The Kurds, the only Iraqi opposition groups with military forces inside Iraq itself, are not necessarily burning to confront President Hussein's armies. Iraqi rebel groups based outside the country would like to confront Hussein – but they have little apparent armed strength. And all the Iraq opposition factions have a history of sniping at each other, as well as at Hussein.

"Iraq is not Afghanistan," says Judith Yaphe, an Iraq expert at National Defense University. "Certain things were a success [against the Taliban], but to assume that they would give you success in Iraq is careless."

Take Messrs. Talabani and Barzani. Between them, they say they are able to field some 70,000 peshmerga (guerrilla fighters). But they are extremely leery about working with the US and of jeopardizing the virtual state in northern Iraq they have created, which is protected by the US aircraft that enforce no-fly zones in the country.

Twice in the past – in 1991 and 1996 – the US persuaded them to rise up against Hussein. Both times the US left them on their own – and the results were disastrous. In 1991, 1.5 million Kurds were forced to flee; hundreds, if not thousands, died.
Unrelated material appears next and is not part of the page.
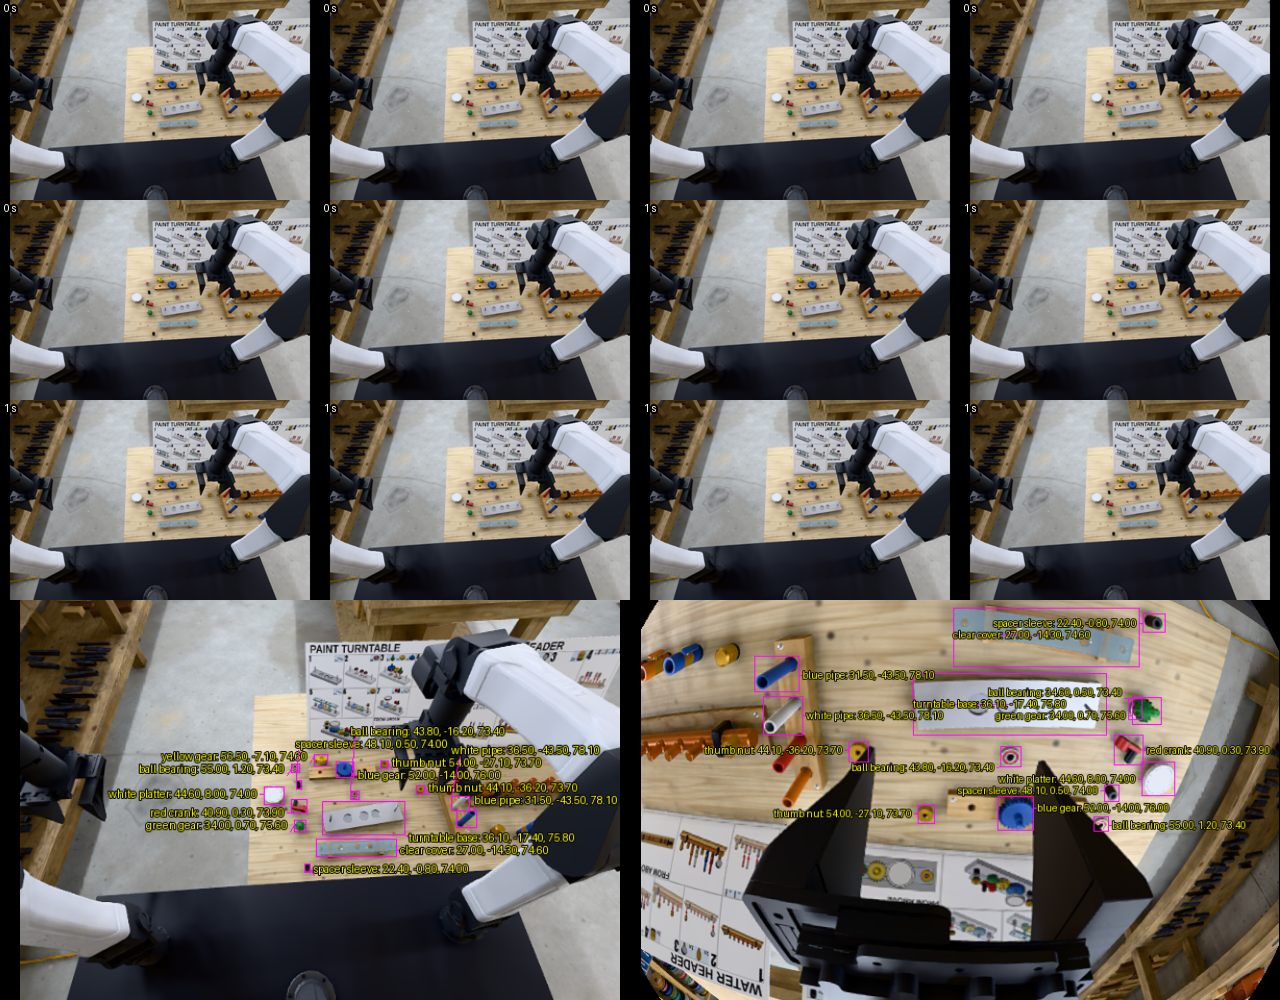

In 1996, the US pulled the plug on their operation just hours before it was set to begin and thousands had to be airlifted to safety.
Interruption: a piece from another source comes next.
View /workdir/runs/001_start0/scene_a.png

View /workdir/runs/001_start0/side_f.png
"Don't count on Talabani and Barzani kicking something off," says Robert Baer, who was the CIA's point man in the 1996 operation in northern Iraq. "They've just been betrayed too many times – lied to, misled."

But another problem with the Iraqi Kurd leaders is that they don't get along – their two factions, in addition to keeping Hussein at bay, have been fighting each other for years.

There are at least three other viable opposition groups besides the Kurds. Then there's the umbrella organization intended to represent all of them, the Iraqi National Congress, founded in 1992 with US support and now led by Ahmed Chalabi.

Earlier this month, the White House convened a conference of leaders from all the opposition groups in Washington. Talabani came, along with a representative of Barzani.

Possible transitional government

The purpose of the meeting was to pump new energy into the opposition movement, and possibly turn it into a transitional government to take over when Hussein is gone. Via videoconference from his home in Wyoming, Vice President Dick Cheney told the conference that the Bush administration is committed to this plan.

But unifying these disparate groups is probably about as difficult as solving Fermat's Last Theorem.

Talabani and Barzani, for example, already have basically an autonomous country. They have their own civil administration, military, and stable currency. While they want to be rid of the fear that Saddam's rule might extend to them again someday, they don't necessarily want anyone else meddling with their fiefdoms.

Mr. Chalabi, on the other hand, wants to control a united Iraq. But he has a long history of playing one opposition group against another and doesn't have the broad support among them that he once had. Moreover, he has earned the displeasure of several US officials over the years for his propensity to try to manipulate them.

Ms. Yaphe says she's sure the US got its message through to him that he will not be able to continue that kind of game-playing. "But I don't think he can control himself," she adds.

Although, in an effort to show his displeasure with the US, Barzani himself did not attend the meeting, there were some positive signals.

"Certainly the contacts with the opposition have improved and expanded," Yaphe says. "And now we've met in a unified fashion so these groups can't play one off against the other."

Cruel coercion

Still, overcoming their fears of meeting Hussein head-on and persuading them that the US will assist them is a daunting task. One Iraqi dissident, for example, reportedly received a video of a female relative being raped by Iraqi security forces after the dissident began working with the US.

But an even greater problem in working with these groups, says Frank Anderson, former Near East division chief for the CIA, is applying the leadership pattern to them that the US used in Afghanistan, in which a new government arose from indigenous guerrilla groups.

"None is a serious candidate to run the country," he says. "None could even win an election in which all the exiles voted."

Planning for that day after any invasion is critical, experts say. And what will happen once Hussein is ousted is high on the agenda for Congress as it reconvenes and holds hearings on the administration's Iraq plans at the end of this month.

Administration officials are closely watching – and hoping – that the six groups that have agreed to an expanded conference in Europe next month can find a way to bring themselves together in one united effort both to oust Hussein and to provide a viable interim government.